To achieve the conversion speed used in GSPS ADCs, several architectures that capture signals at a high sample rate of interest can be employed. However, some of these architectures are used at the expense of full-bandwidth SFDR performance.

To understand the impact of the converter SFDR on the system, we answered some common questions from design engineers about the details of the SFDR specification, how it is described in converter datasheets, the architectures that limit or maximize the ADC performance, and system design aspects that limit SFDR performance.

I have seen SFDR stated in datasheets with and without caveats. What exactly is SFDR?

Being able to discern a signal from the noise is a key aspect of many signal acquisition systems. Whether it is a defined telecommunications protocol, a radar sweep, or measurement instrumentation, acquiring and deciphering weak signals is at the heart of any differentiating system performance.

SFDR represents the smallest power signal that can be distinguished from a large interfering signal. It defines the dynamic ratio between the root mean square (rms) value of the power of a carrier and the rms value of the next most significant spurious signal seen in the frequency domain, such as in a fast Fourier transform (FFT). Hence, by definition, this dynamic range must be free of other spurious frequencies, or spurs.

SFDR is often quantified as the range, in units of power (dBc), relative from the carrier of interest to the power of the next most significant frequency. However, it also could be referenced to a full-scale signal in units of power (dBFS). This is an important distinction since the carrier of interest may be a relatively lower-power signal that is well below the full-scale input to the ADC. When this is the case, the SFDR becomes paramount in distinguishing the signal from other noise and spurious frequencies.

What limits the SFDR of an ADC?

A harmonic frequency is an integer multiple of the fundamental frequency. For a well-designed monolithic ADC core, the SFDR typically will be dominated by the dynamic range between a carrier frequency and the second or third harmonic of the fundamental frequency of interest. Some narrowband ADC datasheets will define the SFDR only in the narrow band of operation, typically when the second and third harmonics fall out of band. Other datasheets may describe SFDR over a wide bandwidth with caveats as to what conditions need to exist for this performance.

Although the second or third harmonic may typically be the dominant spurious frequency, there are spurs that could also limit the SFDR performance of a GSPS ADC due to other system reasons. For example, multiple interleaved ADC cores can create spurious frequencies by the introduction of interleaving artifacts into the frequency domain. These can have the potential to be larger in magnitude than the second or third harmonic of the fundamental frequency. Therefore, they would be the dominant limiting factor for SFDR. Although it may seem counterintuitive, SFDR could also be specified in an interleaved ADC datasheet with the admonition that interleaving spurs are excluded from the calculation (Fig. 1).

1. This is an FFT of a monolithic 12b ADC that shows the third harmonic as the dominant contributor to SFDR. In this case, the dynamic range from the fundamental (–1 dBFS) to the third harmonic (–82 dBFS) is –81 dBc, since it is relative to the carrier power.
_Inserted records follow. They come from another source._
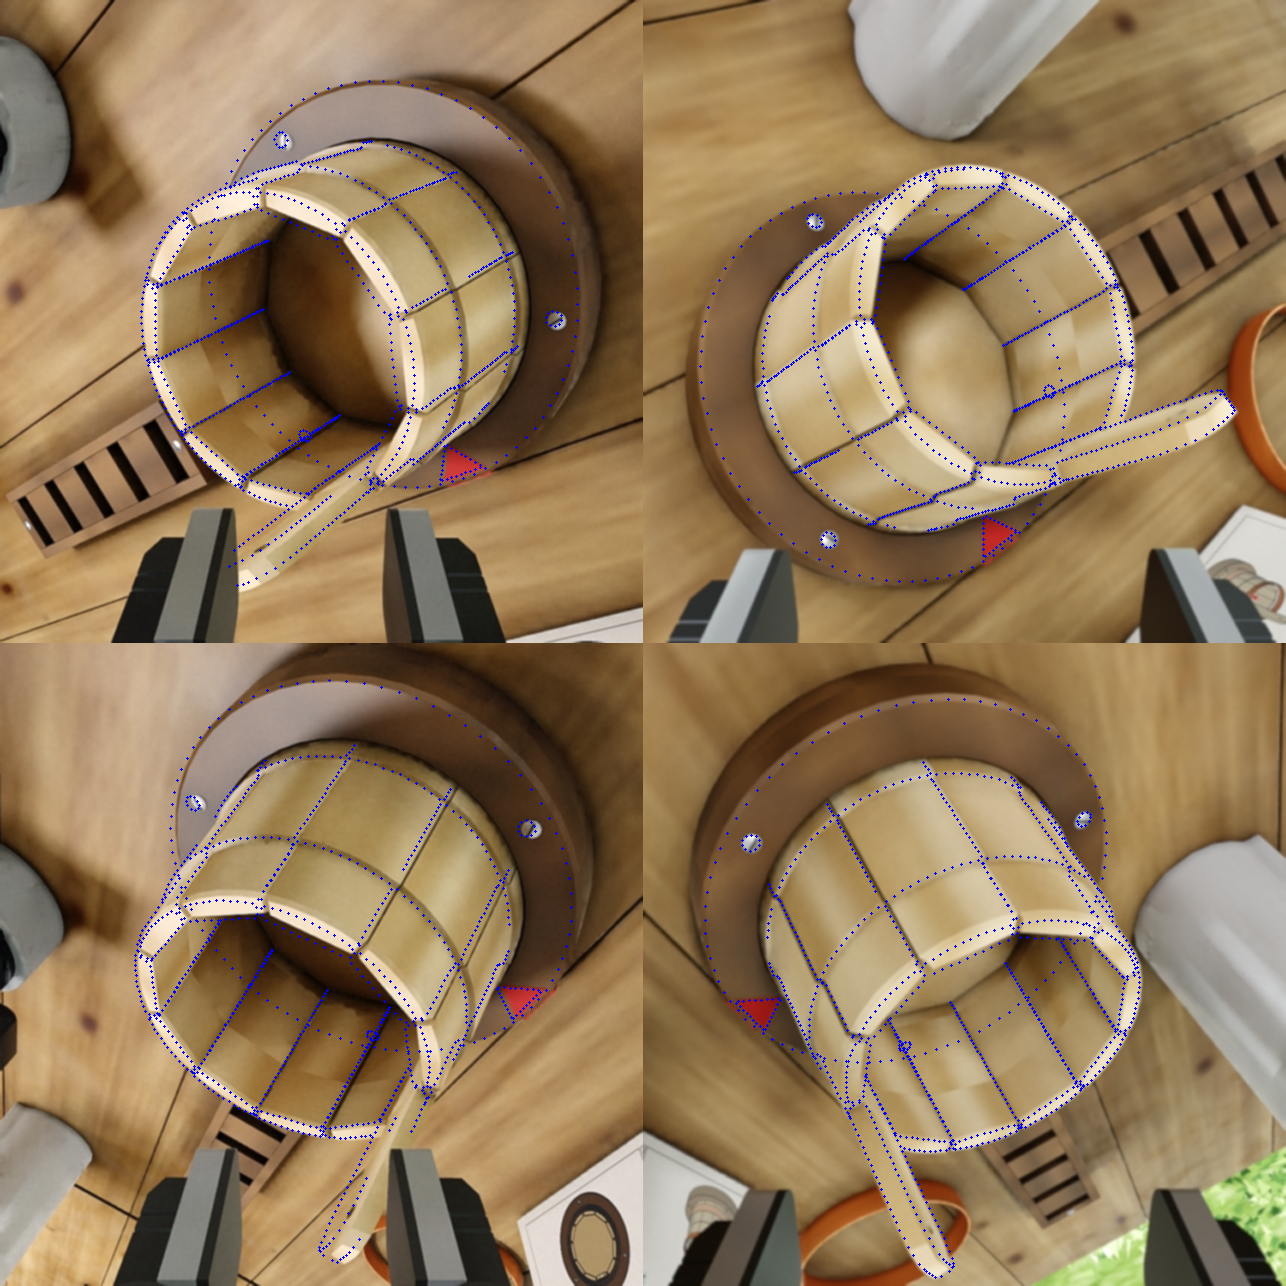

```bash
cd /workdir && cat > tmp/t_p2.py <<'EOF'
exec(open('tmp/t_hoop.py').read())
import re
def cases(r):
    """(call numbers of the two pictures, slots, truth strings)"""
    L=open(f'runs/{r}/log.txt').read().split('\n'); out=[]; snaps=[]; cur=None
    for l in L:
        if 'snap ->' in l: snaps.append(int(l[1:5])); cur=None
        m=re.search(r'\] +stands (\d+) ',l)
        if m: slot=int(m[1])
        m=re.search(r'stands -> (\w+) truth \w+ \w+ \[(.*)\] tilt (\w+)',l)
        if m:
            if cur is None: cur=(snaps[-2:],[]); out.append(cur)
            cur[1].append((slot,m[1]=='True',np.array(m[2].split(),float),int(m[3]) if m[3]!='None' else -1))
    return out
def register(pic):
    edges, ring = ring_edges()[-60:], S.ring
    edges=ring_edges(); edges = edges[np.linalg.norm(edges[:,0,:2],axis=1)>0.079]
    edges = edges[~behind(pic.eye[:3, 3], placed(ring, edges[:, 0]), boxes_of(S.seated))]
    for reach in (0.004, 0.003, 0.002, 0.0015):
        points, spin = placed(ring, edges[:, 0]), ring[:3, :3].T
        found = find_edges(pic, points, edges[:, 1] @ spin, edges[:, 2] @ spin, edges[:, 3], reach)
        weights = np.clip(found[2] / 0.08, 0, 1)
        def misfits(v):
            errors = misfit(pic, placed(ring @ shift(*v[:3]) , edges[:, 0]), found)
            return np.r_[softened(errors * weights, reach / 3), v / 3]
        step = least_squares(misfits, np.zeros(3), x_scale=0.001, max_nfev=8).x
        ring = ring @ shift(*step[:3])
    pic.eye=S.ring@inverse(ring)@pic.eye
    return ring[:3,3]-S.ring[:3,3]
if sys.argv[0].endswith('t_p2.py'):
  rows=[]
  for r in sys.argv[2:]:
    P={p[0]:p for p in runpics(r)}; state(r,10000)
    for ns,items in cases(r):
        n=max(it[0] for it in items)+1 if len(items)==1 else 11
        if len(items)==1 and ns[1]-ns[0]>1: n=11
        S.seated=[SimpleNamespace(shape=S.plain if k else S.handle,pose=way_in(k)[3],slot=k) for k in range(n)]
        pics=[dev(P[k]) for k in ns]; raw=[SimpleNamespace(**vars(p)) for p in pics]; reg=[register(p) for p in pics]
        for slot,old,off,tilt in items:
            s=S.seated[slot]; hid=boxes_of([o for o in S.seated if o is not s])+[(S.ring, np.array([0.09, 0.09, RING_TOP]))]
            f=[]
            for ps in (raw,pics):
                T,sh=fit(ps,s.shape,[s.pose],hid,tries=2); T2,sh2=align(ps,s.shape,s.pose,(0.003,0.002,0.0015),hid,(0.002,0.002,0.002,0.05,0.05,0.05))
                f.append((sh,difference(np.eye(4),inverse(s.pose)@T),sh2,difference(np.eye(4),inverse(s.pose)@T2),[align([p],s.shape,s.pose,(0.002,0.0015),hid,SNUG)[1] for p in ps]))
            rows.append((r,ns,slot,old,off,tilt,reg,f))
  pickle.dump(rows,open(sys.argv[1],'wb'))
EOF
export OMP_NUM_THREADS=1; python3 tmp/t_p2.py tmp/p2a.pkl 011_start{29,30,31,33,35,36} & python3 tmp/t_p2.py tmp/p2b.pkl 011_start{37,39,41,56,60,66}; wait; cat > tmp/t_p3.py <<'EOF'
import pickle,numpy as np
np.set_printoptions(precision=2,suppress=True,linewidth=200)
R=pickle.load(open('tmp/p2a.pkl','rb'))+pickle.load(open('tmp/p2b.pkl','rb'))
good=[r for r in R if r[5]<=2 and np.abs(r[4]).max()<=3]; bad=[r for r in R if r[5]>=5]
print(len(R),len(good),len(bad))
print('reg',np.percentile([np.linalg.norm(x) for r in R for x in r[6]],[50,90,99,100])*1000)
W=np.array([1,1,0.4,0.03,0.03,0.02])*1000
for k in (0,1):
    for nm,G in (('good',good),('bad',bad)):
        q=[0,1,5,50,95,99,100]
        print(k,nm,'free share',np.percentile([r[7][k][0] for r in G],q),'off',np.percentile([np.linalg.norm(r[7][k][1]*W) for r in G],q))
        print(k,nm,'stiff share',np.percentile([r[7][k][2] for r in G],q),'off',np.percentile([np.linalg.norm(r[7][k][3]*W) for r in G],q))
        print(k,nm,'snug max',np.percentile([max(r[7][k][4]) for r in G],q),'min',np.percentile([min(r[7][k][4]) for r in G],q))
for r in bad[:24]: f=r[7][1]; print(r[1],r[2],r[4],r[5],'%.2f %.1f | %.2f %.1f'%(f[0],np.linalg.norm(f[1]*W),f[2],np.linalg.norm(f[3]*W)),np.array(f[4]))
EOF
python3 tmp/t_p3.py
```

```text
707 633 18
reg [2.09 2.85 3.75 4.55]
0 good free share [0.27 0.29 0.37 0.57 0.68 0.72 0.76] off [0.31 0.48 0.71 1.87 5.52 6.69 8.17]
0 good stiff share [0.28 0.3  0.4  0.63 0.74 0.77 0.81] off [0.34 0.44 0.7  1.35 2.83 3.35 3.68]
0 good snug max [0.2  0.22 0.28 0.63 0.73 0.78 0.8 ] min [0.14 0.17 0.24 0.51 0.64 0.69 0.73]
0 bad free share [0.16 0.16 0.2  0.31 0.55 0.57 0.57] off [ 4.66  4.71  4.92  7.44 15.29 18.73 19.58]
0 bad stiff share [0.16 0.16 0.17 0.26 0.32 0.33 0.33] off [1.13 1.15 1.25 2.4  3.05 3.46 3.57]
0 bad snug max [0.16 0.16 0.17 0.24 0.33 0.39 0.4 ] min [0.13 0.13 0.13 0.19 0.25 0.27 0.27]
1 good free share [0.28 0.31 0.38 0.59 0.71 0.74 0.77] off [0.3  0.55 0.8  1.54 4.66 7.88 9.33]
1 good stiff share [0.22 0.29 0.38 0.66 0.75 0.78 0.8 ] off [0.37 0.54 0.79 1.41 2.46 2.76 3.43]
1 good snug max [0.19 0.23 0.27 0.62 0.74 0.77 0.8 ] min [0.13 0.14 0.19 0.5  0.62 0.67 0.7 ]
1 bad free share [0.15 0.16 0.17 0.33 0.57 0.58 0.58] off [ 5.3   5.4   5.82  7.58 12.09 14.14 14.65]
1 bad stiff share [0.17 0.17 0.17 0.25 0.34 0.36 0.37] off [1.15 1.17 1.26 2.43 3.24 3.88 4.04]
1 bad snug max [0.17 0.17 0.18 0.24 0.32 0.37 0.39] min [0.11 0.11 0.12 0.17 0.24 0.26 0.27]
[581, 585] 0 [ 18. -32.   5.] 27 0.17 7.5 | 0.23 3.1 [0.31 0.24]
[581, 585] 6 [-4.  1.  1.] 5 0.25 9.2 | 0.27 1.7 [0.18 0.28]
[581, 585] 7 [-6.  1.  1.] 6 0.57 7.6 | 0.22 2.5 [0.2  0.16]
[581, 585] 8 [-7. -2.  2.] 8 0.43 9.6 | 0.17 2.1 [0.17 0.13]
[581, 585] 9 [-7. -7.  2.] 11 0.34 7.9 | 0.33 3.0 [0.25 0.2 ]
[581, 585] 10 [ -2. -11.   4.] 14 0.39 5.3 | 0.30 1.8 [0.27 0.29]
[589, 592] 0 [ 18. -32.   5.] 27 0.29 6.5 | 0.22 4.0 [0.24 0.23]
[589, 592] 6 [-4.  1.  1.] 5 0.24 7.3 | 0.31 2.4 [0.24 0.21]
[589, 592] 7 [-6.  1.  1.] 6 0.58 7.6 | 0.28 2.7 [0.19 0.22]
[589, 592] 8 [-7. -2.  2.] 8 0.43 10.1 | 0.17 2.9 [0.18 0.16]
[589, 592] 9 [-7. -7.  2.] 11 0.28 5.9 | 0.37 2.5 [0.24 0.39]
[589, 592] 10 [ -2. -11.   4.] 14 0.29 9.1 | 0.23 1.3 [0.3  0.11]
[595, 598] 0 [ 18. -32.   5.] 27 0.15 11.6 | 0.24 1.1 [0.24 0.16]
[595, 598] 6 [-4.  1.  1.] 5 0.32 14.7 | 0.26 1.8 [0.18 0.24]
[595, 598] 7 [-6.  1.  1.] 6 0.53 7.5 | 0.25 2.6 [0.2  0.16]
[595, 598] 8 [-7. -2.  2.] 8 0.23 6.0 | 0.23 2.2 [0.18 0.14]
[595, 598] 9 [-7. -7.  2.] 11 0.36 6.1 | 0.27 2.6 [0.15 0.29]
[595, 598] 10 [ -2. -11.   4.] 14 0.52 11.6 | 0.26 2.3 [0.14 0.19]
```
Can narrowband SFDR be extrapolated to wideband SFDR?

If only a narrow band of spectrum is of interest for the system, a band-pass anti-aliasing input filter can be used to suppress the harmonics or artifacts that are outside the band of interest. This may work fine for some applications, as long as the there is no need to observe signals within this filtered frequency band. But for a wideband signal acquisition system, this is not feasible. On some datasheets, an ADC’s SFDR also could be specified over a narrow slice of bandwidth that is much less than the full input bandwidth of the ADC.

Typically, it cannot be assumed that the SFDR across a narrow frequency band can be extrapolated to get the same performance across a wider or full Nyquist band of Fs/2. This is primarily because the frequency planning for the narrowband of the fundamental is intentionally established to filter and push higher harmonics out of the frequency band of interest. If the filter was removed, then these harmonics and other spurs would now be part of the wideband SFDR seen in the system (Figures 2 and 3).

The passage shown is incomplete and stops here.